Environmental Engineering Laboratory (Busch Campus)  

This laboratory is equipped for performing the analysis of water and wastes and the unit processes associated with treatment. Molecular level and advanced analytical chemical measurements are available for complex environmental samples, including water and air matrices. The microbiological equipment includes a cell homogenizer for DNA extraction, quantitative PCR (qPCR), PCR, fluorescent microscope, microcentrifuge, electrophoresis equipment, gel imager, constant-temperature water baths, incubators, and laminar flow hoods. Analytical chemistry equipment includes an FTIR microscope, high-pressure liquid chromatograph (HPLC) with UV detection, a total carbon/total nitrogen analyzer, pH meters, field meters for conductivity/pH/ORP, chemical fume hood, drying and annealing ovens, centrifuge, mixing devices, chemical metering pumps, spectrophotometers (including Hach), and turbimeters. A variety of field sampling equipment, devices to simulate unit processes (e.g., jar test apparatus, annular biofilm reactor, sunlight simulator), and refrigerated storage is available.

Air Sampling and Analysis Laboratory (Cook Campus)

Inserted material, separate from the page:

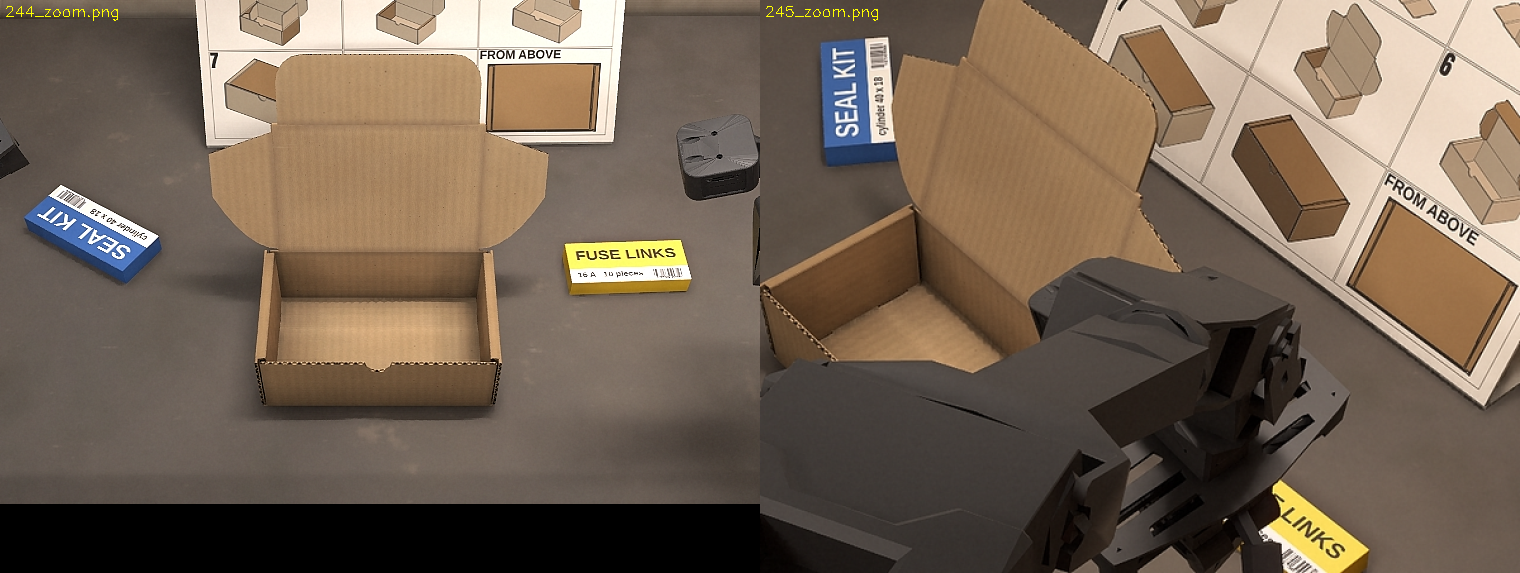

This laboratory is equipped to provide students with experience in ambient and indoor air sampling. Students learn how to use air flow rate and velocity measurement devices (i.e., wet test meter, dry gas meter, bubble calibrator, mass flow meter, rotameters, S-type and regular pitot tubes), particle samplers (i.e., Button inhalable aerosol sampler, IOM inhalable aerosol sampler, PM2.5 impactor, cyclone), particle measurement instruments (i.e., optical particle counter, condensation particle counter, aerosol mass photometer), and bioaerosol samplers (i.e., 1-stage Anderson impactor, 6-stage Anderson impactor, and portable bioaerosol samplers). Students gain experience in analyzing gases using Draeger tubes and ozone meters.

Soil and Water Laboratory (Cook Campus)    

This laboratory is equipped to teach students how to determine the properties of soils. Ovens and electronic balances are available for soil moisture content analysis. pH meters are available for characterization of soil and water samples. Instruments for manual or automated measurement of soil particle size distributions; and sensor-enabled measurement of soil water content and pressure potential are available. Pressure extractors and automatic systems to measure water retention curves and saturated hydraulic conductivity, along with two types of tension infiltrometers that can be connected to data loggers for automatically quantifying water movement through unsaturated soils and sediments enable study of flow in porous media. A physical aquifer model allows students to visualize and manipulate movement of water and contaminants in a groundwater environment.